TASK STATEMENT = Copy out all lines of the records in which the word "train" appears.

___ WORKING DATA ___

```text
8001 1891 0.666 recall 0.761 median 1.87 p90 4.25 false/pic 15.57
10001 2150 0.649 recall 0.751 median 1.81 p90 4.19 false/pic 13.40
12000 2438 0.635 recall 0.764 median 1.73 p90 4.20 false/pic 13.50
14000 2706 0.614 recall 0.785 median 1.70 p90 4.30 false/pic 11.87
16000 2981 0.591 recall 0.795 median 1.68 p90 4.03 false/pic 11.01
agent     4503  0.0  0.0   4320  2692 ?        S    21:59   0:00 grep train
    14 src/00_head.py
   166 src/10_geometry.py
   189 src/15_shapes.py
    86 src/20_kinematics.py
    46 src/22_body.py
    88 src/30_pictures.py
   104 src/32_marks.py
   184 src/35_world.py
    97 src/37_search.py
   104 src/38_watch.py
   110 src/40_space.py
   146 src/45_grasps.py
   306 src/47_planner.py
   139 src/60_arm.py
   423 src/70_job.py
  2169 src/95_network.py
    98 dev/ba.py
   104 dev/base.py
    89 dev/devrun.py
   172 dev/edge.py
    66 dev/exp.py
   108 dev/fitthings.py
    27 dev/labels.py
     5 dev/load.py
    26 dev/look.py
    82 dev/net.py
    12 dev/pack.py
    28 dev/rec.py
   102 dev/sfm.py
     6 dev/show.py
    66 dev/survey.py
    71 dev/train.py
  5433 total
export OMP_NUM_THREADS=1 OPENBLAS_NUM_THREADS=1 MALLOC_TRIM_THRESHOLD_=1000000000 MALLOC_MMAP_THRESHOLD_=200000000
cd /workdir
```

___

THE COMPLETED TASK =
agent     4503  0.0  0.0   4320  2692 ?        S    21:59   0:00 grep train
    71 dev/train.py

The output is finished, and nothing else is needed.